Before epilepsy surgery, doctors may consider using brain imaging to locate language and memory functions in the brain instead of the more invasive procedure that is commonly used, according to a guideline published by the American Academy of Neurology…
Before epilepsy surgery, doctors may consider using brain imaging to locate language and memory functions in the brain instead of the more invasive procedure that is commonly used, according to a guideline published by the American Academy of Neurology in the January 11, 2017, online issue of Neurology®, the medical journal of the American Academy of Neurology. It is the first evidence-based guideline that systematically reviewed all evidence for such an evaluation.
Guideline authors noted, however, that the evidence for the recommendations is weak, since many of the studies had relatively small numbers of patients with similar types of epilepsy and were conducted at only one institution, so the results may not be generalizable to everyone with epilepsy.
Epilepsy surgery is considered when medication does not control seizures. Doctors may either remove the area of the brain where seizures begin or use various surgical techniques to limit the spread of seizure activity. It’s important to map the brain prior to surgery to prevent damage to language and memory abilities.
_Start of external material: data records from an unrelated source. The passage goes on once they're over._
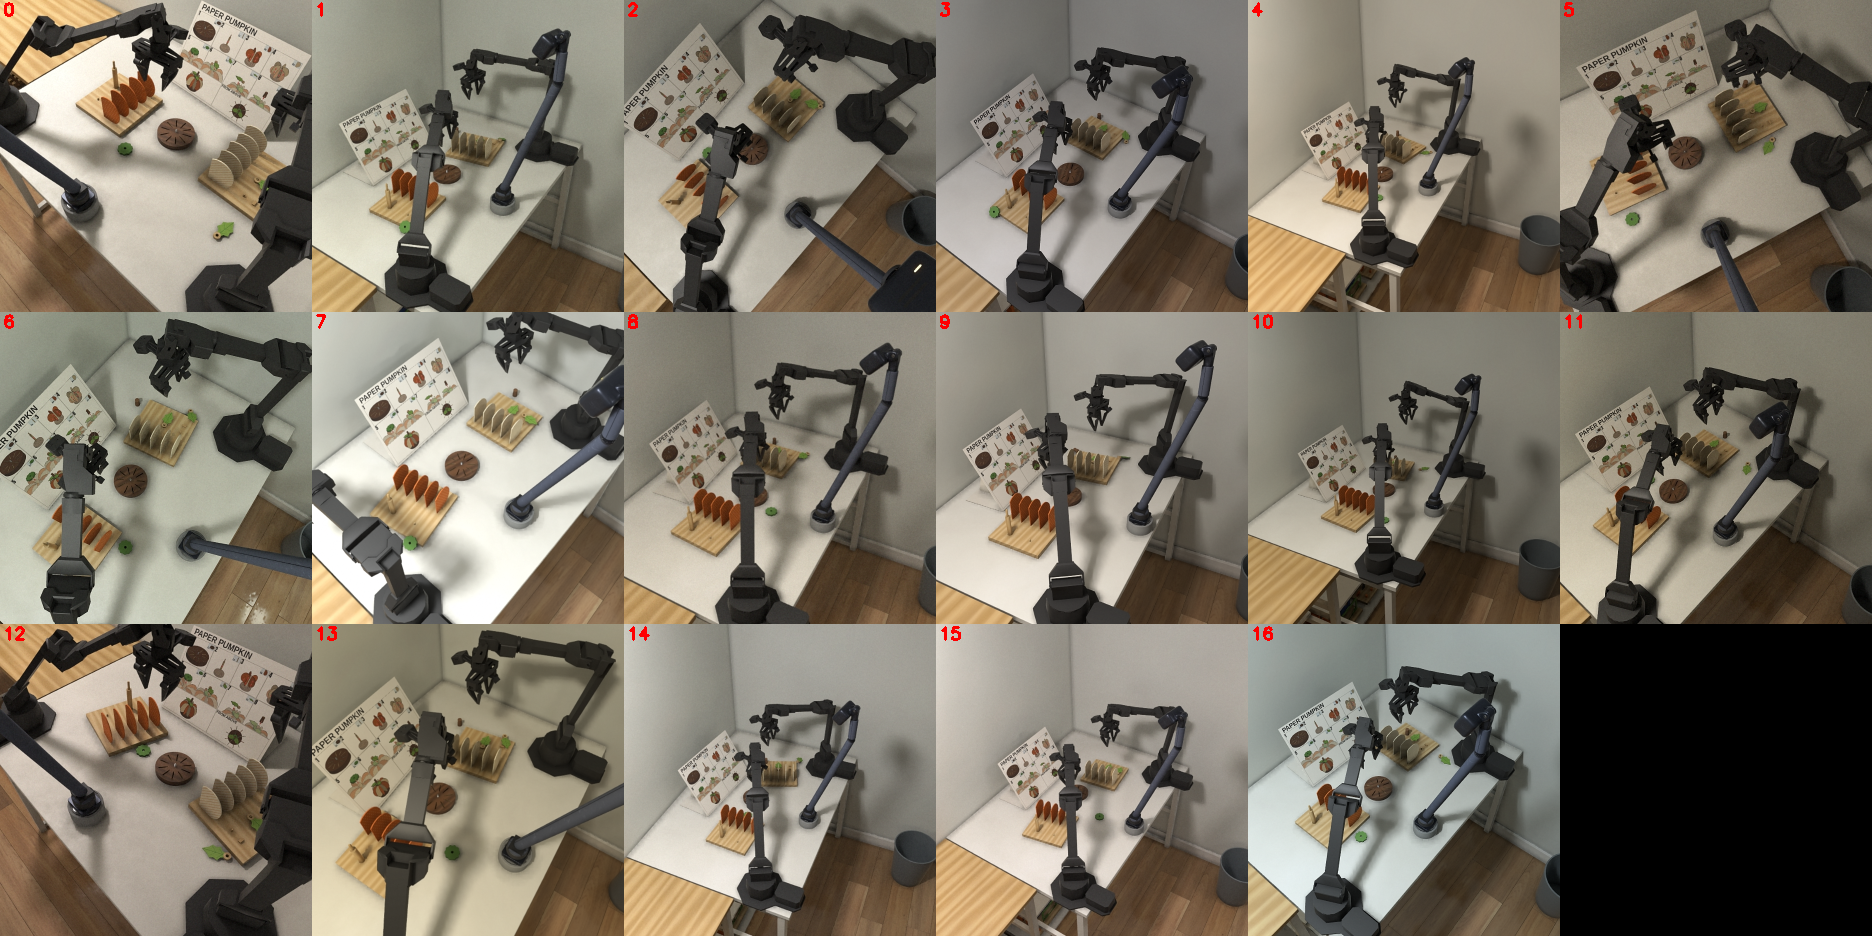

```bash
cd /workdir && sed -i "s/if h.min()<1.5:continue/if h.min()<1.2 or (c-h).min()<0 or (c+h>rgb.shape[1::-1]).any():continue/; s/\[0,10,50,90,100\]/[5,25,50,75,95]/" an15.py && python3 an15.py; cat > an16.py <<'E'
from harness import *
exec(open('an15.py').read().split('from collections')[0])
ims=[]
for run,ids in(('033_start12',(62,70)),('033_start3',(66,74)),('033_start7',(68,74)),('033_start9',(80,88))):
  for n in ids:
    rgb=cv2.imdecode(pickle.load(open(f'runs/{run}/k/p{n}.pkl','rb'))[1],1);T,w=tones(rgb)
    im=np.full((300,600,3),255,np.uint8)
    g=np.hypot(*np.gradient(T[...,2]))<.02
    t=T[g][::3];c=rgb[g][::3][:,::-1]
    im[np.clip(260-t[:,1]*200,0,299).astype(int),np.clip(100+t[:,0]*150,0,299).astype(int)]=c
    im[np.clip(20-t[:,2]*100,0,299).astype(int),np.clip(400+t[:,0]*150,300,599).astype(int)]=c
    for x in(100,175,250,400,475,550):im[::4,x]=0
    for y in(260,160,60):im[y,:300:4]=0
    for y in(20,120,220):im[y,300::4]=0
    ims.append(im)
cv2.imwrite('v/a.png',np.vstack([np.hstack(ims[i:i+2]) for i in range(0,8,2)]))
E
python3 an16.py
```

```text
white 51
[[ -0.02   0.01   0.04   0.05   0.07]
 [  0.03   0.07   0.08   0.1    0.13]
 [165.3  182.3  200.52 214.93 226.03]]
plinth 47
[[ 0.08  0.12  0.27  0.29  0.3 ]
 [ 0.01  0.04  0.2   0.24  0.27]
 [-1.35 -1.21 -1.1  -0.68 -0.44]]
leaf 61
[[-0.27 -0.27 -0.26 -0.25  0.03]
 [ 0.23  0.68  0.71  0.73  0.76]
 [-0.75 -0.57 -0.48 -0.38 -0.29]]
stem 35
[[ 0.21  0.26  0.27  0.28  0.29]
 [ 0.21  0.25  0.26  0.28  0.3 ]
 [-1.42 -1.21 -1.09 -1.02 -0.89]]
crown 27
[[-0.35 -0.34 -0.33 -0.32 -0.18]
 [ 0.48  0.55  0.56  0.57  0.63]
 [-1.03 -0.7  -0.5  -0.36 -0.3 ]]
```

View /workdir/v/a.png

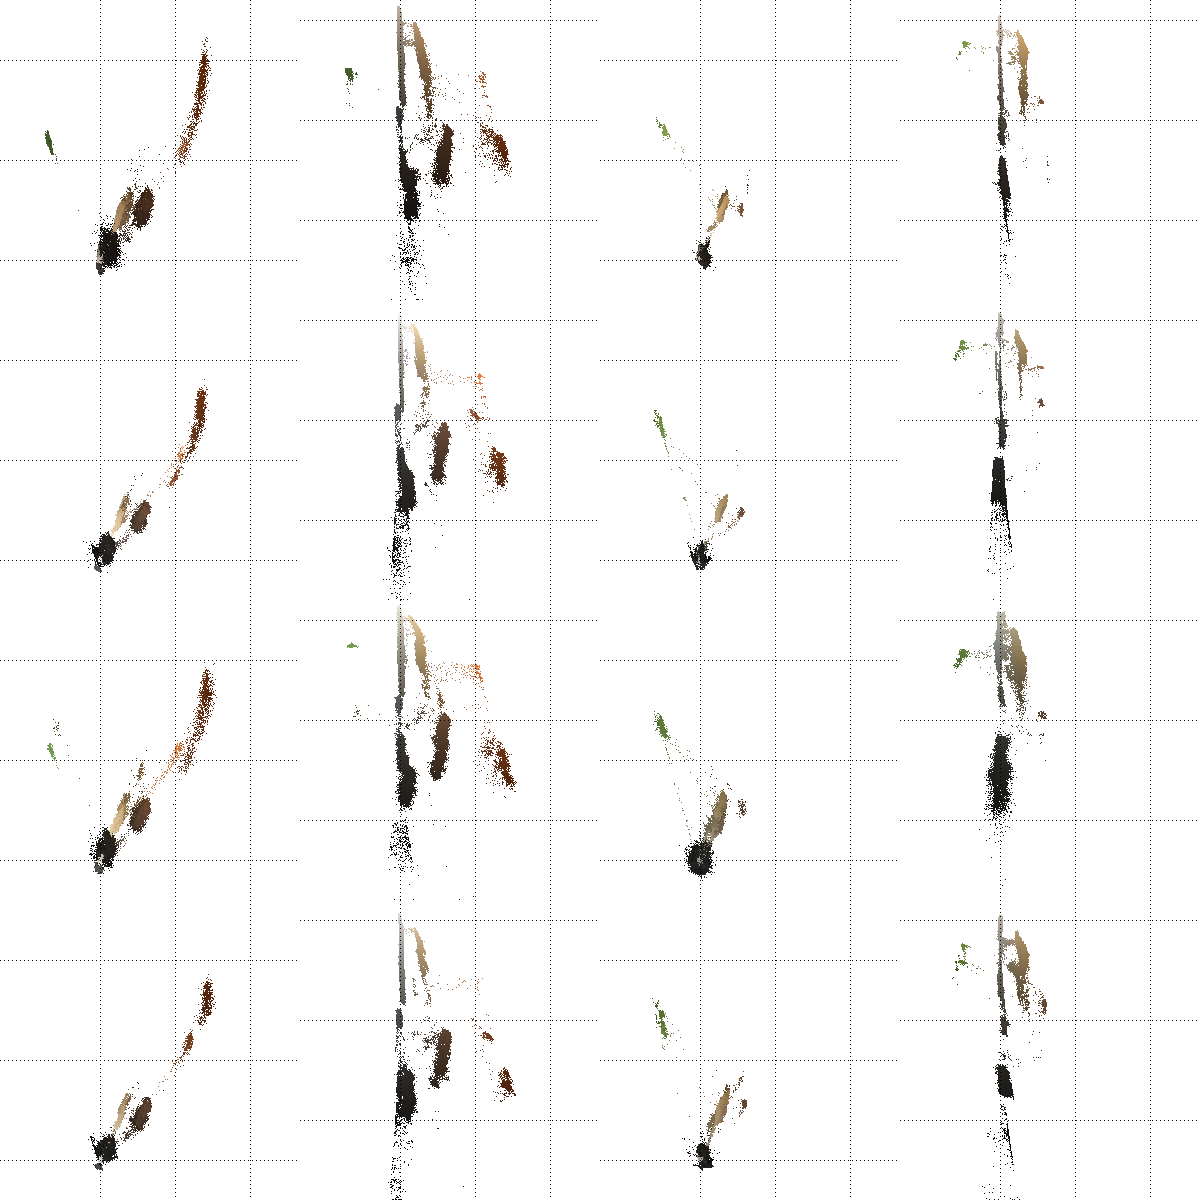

For the guideline, authors compared evidence for fMRI and the more commonly used procedure, intracarotid amobarbital procedure, also known as the Wada test, which is performed during angiography. For the Wada test, one side of the brain is put to sleep by injecting a medication into the carotid artery, the main artery in the neck. Because the test is invasive, there are risks and discomforts. Functional MRI is an imaging procedure that detects brain activity by measuring blood flow. It is non-invasive and considered safe. The purpose of both tests is to ensure language and memory abilities will not be affected as a result of surgery.
“Because fMRI is becoming more widely available, we wanted to see how it compares to the Wada test,” said lead author Jerzy Szaflarski, MD, PhD, of the University of Alabama at Birmingham and Fellow of the American Academy of Neurology. “While the risks associated with the Wada test are rare, they can be serious, including stroke and injury to the carotid artery.”
The guideline found weak evidence that fMRI may be a possible alternative for the Wada test to evaluate the language functions in the brain for people with medial temporal lobe epilepsy, temporal epilepsy in general or extratemporal epilepsy. There was not enough evidence to make a recommendation for people with temporal neocortical epilepsy or temporal tumors.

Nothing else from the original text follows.